Lorsqu’un droit de douane est instauré, deux ajustements sont théoriquement possibles :

soit l’exportateur étranger réduit ses prix pour préserver sa compétitivité ;

soit l’importateur accepte le surcoût et le répercute partiellement ou totalement sur les prix de vente.

Dans la pratique récente, c’est majoritairement le second scénario qui s’est imposé. Les analyses empiriques estiment que plus de 85 % du coût des surtaxes a été pris en charge par l’économie américaine, avec des pics proches de 90 % lors des premiers mois d’application.

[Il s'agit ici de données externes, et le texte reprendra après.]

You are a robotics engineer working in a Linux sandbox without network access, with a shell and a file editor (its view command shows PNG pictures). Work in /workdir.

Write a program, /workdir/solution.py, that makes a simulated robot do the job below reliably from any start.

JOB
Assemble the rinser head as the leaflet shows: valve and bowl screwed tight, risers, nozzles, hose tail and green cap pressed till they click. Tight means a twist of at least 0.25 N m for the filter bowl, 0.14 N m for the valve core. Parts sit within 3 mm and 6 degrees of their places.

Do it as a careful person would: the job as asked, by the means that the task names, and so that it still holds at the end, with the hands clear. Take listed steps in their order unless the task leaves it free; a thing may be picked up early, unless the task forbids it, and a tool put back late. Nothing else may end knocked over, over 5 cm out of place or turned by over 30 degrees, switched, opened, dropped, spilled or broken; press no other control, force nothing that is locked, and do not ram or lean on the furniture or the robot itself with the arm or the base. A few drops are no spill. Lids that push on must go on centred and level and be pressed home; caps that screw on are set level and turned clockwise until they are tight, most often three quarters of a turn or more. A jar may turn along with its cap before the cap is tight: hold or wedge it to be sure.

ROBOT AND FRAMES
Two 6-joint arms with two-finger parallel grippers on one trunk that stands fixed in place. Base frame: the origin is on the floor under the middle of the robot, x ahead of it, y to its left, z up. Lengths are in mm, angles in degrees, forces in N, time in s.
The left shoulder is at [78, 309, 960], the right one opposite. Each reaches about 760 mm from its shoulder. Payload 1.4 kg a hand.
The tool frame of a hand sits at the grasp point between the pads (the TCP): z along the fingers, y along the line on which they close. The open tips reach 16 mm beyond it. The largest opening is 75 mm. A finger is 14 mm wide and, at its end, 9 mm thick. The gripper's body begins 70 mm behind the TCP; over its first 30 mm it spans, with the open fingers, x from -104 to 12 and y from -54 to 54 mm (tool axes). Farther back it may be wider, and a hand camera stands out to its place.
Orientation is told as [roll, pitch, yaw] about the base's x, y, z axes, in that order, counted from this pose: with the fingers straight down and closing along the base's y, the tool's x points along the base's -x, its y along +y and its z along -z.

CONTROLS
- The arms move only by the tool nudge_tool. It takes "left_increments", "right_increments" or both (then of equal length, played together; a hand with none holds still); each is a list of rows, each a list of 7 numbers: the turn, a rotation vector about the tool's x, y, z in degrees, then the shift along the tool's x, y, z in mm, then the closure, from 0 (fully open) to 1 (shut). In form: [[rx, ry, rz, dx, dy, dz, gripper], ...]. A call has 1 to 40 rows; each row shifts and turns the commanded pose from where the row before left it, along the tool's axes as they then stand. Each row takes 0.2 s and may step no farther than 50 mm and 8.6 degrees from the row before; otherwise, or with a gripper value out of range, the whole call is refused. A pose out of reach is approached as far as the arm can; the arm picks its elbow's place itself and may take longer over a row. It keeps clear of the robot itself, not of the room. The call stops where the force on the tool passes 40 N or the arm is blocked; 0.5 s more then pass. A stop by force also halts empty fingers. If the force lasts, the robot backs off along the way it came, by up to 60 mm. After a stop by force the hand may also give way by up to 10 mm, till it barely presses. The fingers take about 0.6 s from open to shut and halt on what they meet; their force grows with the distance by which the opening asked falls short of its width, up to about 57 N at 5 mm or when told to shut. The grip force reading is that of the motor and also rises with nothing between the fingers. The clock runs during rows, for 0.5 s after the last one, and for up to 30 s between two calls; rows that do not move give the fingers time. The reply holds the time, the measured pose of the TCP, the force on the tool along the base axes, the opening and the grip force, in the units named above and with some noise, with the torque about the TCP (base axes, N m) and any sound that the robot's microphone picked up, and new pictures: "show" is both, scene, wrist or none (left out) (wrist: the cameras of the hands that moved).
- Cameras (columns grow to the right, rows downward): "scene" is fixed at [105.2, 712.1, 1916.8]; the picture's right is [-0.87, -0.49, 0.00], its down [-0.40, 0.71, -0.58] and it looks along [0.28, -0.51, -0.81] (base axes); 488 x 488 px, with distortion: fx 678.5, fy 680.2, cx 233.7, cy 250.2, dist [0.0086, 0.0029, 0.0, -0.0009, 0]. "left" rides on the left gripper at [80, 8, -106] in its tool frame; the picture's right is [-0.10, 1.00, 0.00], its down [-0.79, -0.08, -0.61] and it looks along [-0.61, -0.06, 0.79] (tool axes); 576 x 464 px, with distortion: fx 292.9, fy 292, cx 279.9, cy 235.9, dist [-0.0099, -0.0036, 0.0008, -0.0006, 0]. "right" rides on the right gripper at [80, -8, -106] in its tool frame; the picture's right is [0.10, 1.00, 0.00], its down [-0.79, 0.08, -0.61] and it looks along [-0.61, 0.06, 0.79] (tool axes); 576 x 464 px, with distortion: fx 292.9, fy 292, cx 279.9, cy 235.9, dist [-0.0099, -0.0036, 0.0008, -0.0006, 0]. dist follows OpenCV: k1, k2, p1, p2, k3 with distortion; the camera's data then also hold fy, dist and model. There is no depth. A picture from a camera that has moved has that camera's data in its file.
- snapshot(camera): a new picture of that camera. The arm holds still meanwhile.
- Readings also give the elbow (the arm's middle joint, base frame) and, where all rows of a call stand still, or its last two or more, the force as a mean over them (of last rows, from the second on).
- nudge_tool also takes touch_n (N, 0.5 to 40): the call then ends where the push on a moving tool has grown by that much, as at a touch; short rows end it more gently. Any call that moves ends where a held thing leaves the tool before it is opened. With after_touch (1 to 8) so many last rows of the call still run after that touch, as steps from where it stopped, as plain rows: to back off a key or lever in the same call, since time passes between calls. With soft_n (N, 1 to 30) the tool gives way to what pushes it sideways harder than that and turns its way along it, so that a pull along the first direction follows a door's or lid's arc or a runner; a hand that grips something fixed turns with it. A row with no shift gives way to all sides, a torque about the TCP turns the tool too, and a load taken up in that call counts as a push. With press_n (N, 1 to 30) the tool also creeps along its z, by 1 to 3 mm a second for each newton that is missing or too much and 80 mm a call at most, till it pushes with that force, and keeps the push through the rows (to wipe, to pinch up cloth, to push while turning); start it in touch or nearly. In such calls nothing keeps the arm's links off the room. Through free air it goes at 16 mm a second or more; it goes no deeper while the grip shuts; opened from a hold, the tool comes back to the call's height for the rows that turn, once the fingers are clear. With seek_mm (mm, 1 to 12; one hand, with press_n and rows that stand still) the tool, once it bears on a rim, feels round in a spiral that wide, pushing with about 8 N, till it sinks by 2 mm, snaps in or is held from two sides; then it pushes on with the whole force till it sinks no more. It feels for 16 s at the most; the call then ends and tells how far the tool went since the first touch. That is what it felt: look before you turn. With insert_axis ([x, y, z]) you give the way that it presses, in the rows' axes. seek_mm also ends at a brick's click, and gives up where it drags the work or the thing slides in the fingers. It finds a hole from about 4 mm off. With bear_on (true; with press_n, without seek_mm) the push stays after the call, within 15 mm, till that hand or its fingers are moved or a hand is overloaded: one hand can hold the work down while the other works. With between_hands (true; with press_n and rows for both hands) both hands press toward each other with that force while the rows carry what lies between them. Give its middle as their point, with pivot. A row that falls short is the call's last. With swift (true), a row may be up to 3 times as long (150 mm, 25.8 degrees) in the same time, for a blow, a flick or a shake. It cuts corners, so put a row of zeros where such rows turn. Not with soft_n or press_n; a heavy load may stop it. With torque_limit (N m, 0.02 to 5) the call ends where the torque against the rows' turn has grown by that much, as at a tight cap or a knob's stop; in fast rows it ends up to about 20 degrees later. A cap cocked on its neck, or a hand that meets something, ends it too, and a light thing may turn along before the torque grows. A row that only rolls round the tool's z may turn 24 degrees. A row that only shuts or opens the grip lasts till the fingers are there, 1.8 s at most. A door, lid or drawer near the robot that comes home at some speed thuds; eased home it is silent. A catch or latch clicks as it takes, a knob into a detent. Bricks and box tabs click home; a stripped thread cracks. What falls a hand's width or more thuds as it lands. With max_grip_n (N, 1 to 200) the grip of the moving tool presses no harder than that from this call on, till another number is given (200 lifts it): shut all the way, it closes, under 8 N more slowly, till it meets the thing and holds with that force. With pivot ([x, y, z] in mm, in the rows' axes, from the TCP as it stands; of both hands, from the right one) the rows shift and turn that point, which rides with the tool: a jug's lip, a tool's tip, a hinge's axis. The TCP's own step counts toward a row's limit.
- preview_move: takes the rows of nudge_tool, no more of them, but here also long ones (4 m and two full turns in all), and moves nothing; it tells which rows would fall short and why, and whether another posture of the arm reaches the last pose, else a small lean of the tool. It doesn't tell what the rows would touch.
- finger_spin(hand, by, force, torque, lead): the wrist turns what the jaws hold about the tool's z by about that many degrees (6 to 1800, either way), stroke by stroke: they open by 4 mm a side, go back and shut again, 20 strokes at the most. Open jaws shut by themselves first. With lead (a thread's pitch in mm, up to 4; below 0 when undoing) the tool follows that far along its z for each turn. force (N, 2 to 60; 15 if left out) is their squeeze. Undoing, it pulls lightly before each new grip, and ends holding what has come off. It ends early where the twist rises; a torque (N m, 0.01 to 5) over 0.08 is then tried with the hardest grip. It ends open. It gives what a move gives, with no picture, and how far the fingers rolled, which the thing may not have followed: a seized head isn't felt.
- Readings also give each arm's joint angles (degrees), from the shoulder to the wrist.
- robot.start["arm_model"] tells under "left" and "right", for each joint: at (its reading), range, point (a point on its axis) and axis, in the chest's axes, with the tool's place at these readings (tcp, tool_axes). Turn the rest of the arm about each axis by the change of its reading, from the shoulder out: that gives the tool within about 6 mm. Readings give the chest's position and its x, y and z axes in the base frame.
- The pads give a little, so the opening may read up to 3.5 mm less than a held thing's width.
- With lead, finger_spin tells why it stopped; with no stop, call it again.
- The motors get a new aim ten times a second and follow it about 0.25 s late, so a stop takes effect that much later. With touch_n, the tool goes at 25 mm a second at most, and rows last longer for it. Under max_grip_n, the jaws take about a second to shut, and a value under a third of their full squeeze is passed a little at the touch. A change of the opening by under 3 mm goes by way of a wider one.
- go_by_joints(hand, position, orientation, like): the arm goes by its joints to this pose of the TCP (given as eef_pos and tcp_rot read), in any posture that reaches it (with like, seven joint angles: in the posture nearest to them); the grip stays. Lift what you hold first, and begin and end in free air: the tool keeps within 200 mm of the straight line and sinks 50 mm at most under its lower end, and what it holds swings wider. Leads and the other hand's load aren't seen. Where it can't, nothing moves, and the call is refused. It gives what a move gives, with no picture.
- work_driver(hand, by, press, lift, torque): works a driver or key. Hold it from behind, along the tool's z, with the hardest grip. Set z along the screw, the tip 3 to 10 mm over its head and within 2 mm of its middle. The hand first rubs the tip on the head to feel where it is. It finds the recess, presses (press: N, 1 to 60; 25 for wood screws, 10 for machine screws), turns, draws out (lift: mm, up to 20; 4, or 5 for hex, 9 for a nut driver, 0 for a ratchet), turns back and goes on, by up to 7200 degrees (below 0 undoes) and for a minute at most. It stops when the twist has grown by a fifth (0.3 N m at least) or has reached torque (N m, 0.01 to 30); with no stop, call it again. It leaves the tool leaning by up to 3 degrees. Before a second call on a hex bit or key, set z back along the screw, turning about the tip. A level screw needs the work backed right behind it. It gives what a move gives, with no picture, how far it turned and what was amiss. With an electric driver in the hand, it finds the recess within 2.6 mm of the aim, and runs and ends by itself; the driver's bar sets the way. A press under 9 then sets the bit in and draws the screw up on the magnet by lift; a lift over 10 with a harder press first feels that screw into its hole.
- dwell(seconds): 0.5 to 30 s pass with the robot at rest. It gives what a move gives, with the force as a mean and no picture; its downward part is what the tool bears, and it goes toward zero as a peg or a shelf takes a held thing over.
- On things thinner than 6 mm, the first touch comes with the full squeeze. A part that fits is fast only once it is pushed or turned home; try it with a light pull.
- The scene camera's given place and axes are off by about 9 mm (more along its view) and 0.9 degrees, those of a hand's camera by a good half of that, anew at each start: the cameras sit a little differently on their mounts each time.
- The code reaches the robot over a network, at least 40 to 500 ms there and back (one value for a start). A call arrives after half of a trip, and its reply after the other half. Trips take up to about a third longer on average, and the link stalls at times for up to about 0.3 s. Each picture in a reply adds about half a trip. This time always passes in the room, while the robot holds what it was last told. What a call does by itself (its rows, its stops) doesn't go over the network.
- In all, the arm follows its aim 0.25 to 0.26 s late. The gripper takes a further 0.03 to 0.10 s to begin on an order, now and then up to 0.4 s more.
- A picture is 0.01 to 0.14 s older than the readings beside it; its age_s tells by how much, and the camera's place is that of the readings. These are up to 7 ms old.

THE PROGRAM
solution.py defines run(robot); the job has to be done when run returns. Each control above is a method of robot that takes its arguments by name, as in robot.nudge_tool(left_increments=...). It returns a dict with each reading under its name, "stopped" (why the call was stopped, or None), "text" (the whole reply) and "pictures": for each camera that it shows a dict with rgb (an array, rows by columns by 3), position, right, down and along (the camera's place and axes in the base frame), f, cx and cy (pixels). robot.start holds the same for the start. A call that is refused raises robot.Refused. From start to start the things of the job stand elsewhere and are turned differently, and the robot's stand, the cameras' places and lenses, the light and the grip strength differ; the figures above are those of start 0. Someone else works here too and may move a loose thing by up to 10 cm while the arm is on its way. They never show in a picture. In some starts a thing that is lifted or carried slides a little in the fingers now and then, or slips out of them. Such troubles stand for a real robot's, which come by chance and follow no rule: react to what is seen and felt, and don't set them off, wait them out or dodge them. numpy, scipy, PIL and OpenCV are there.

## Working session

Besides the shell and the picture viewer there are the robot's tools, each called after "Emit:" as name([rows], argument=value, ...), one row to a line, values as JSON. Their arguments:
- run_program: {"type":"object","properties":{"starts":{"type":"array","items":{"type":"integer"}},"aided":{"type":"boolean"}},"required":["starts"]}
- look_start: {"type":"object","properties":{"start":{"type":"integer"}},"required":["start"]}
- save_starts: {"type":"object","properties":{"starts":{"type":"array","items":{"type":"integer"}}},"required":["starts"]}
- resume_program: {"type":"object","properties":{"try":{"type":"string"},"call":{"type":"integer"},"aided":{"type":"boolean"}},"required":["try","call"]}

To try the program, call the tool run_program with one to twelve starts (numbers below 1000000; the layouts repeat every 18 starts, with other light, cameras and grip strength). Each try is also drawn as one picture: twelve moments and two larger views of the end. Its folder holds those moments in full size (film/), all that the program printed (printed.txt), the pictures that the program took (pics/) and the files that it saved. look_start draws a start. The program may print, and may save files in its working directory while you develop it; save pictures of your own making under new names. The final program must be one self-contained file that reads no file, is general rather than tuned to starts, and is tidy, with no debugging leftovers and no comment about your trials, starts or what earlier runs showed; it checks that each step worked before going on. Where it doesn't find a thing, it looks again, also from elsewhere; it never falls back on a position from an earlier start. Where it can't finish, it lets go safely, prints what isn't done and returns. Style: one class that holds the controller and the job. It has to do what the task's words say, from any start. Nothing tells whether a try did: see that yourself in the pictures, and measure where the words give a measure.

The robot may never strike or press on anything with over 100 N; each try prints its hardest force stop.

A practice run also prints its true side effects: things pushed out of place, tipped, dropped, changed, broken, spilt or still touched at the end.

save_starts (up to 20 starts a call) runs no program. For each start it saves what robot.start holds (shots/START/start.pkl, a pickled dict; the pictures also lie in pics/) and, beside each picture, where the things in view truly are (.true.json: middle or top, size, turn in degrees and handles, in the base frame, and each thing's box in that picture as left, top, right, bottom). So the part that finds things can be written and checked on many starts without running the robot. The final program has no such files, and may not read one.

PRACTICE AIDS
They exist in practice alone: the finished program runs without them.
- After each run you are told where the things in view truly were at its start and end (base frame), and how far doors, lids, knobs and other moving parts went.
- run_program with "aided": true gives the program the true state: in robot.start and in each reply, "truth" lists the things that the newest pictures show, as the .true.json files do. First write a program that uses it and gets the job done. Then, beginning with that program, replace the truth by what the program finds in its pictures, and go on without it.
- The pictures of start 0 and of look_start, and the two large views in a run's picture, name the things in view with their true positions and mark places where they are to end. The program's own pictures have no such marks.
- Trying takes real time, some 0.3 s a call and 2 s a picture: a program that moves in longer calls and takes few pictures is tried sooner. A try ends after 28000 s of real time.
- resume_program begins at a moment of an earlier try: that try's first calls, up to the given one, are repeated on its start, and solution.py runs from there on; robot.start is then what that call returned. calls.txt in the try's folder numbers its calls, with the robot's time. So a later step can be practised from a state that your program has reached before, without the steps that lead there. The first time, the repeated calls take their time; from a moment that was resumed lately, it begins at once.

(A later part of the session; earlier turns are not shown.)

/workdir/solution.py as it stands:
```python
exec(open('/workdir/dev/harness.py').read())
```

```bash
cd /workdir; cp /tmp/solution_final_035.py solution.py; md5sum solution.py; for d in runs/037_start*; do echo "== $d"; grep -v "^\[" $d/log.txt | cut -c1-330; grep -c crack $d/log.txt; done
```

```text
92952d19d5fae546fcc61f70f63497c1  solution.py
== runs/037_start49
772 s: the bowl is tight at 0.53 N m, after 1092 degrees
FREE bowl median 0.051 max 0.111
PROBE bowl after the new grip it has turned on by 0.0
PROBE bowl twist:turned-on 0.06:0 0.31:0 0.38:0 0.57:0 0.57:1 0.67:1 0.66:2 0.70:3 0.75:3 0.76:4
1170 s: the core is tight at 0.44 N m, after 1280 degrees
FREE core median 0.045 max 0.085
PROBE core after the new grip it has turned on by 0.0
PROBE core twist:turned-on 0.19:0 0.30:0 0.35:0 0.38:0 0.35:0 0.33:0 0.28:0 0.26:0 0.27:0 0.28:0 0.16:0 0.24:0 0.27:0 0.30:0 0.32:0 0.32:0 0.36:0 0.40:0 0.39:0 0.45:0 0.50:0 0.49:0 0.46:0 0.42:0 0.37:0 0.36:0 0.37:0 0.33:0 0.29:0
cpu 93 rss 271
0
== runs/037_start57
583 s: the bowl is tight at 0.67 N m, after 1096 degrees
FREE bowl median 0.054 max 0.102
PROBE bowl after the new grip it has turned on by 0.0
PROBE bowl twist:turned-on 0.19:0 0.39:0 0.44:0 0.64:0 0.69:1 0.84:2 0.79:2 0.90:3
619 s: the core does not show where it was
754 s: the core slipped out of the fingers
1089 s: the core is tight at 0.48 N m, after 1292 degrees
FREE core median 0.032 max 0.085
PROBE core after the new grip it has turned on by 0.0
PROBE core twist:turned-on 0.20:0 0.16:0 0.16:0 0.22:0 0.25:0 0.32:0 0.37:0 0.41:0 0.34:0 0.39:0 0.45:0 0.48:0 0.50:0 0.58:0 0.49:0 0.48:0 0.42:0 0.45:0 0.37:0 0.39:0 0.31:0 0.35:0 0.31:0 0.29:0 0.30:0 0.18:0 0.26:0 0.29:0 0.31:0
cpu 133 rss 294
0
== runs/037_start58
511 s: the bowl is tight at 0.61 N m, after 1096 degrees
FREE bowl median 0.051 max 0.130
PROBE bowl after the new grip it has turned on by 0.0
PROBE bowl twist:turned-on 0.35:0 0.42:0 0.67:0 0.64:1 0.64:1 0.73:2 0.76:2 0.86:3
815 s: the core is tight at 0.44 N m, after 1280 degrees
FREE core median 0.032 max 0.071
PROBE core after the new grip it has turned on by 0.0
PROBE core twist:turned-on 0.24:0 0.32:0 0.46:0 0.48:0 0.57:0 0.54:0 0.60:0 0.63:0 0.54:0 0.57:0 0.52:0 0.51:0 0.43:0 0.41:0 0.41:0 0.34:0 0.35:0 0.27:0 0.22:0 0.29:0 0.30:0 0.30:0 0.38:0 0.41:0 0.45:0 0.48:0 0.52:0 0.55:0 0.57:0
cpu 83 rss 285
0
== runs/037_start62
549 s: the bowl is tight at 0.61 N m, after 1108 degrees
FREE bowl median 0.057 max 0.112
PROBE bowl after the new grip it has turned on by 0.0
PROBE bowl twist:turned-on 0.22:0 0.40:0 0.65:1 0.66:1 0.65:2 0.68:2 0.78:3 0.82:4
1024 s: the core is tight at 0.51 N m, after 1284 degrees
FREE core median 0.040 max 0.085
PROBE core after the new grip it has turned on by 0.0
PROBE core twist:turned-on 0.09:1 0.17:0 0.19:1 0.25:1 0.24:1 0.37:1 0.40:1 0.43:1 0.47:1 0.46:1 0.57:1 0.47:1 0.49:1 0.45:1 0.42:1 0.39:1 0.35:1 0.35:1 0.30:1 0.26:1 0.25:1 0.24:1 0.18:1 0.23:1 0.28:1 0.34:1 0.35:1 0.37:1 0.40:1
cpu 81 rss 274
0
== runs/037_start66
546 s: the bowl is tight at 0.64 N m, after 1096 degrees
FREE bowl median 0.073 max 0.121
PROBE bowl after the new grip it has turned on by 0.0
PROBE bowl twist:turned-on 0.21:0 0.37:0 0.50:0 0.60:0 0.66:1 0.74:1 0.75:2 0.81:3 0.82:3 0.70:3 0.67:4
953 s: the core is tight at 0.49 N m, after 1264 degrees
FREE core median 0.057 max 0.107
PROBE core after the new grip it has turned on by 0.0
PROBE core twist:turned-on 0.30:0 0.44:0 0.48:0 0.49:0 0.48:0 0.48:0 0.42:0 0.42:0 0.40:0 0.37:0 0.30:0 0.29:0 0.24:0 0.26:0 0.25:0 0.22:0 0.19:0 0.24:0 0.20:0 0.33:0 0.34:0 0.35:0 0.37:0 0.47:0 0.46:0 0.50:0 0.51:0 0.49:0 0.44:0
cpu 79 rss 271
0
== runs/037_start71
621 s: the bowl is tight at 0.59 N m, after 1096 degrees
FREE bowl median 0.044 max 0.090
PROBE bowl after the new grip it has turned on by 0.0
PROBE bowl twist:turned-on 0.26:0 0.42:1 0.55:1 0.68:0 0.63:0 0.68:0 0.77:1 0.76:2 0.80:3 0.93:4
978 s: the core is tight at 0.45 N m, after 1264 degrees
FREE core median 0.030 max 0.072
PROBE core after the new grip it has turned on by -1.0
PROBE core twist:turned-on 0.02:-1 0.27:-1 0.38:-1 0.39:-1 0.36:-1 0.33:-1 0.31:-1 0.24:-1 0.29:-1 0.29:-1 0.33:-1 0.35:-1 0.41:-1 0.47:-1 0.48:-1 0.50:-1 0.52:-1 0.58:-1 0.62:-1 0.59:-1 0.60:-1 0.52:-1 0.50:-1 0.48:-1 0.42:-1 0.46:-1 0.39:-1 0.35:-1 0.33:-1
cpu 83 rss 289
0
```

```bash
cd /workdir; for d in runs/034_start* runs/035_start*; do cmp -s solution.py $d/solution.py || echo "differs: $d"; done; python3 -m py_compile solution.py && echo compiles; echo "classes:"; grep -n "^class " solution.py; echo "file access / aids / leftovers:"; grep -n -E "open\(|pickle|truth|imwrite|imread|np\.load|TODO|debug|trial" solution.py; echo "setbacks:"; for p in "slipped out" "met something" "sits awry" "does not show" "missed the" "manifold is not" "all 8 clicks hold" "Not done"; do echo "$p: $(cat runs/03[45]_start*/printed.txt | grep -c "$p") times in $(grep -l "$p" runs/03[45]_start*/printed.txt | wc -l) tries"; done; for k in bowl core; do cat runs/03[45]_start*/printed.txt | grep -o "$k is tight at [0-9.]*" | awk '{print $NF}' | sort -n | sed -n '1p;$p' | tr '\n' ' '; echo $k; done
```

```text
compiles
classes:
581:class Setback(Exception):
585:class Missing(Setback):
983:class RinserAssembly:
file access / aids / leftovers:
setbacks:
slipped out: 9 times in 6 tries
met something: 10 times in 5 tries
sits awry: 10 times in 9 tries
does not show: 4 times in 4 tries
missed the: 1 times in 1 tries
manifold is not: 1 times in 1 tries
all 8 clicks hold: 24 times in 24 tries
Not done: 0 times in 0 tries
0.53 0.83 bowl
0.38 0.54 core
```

Cela signifie qu’un droit de douane de 10 % se traduit presque mécaniquement par une hausse équivalente du prix payé aux États-Unis.

Des recherches académiques conduites notamment par le National Bureau of Economic Research et par l’Institut de Kiel convergent vers ce constat : les chaînes d’approvisionnement mondiales, fortement spécialisées, offrent peu de marges d’ajustement rapide pour les producteurs étrangers, ce qui limite leur capacité à absorber les taxes.

Des recettes budgétaires en forte progression

Si l’impact microéconomique est significatif pour les entreprises importatrices, la politique tarifaire a généré des recettes substantielles pour l’État fédéral.
Selon les données du Trésor américain, les revenus douaniers ont dépassé 120 milliards de dollars sur l’exercice budgétaire 2025, soit une hausse de plus de 300 % en un an. Les droits de douane représentent désormais une source de financement non négligeable, même s’ils restent loin derrière l’impôt sur le revenu ou les cotisations sociales.

Pressions sur les prix et adaptation des entreprises

L’effet inflationniste est resté contenu à court terme, l’indice des prix à la consommation évoluant autour de 2,5 % à 3 % en rythme annuel fin 2025. Cette modération s’explique en partie par les stratégies d’anticipation des entreprises, qui avaient constitué des stocks importants avant l’entrée en vigueur des nouvelles mesures commerciales.

Cependant, ces amortisseurs s’estompent progressivement. Plusieurs responsables monétaires américains estiment que l’impact pourrait se prolonger en 2026 à mesure que les chaînes d’approvisionnement se réorganisent et que les contrats commerciaux sont renégociés à des coûts plus élevés.

Des perceptions déjà intégrées par les ménages

Les enquêtes de confiance menées en 2025 montraient qu’une majorité d’Américains anticipait une hausse des prix liée aux barrières commerciales. Cette perception reflète une réalité économique : les droits de douane fonctionnent avant tout comme une taxe sur les importations, donc indirectement sur la consommation et l’investissement domestiques.

Un débat toujours ouvert sur l’efficacité stratégique

Sur le plan macroéconomique, les résultats restent contrastés. Certaines industries protégées ont bénéficié d’un regain d’activité, notamment dans la sidérurgie ou certains segments manufacturiers. En revanche, les secteurs dépendants d’intrants importés ont vu leurs coûts de production augmenter, ce qui a pesé sur leur compétitivité à l’export.

La politique tarifaire américaine illustre ainsi un arbitrage classique : elle peut renforcer temporairement certains pans de l’économie nationale, mais au prix d’un renchérissement généralisé pour les acteurs domestiques. À moyen terme, son efficacité dépendra de la capacité des États-Unis à transformer cette protection en gains durables de productivité et de relocalisation industrielle.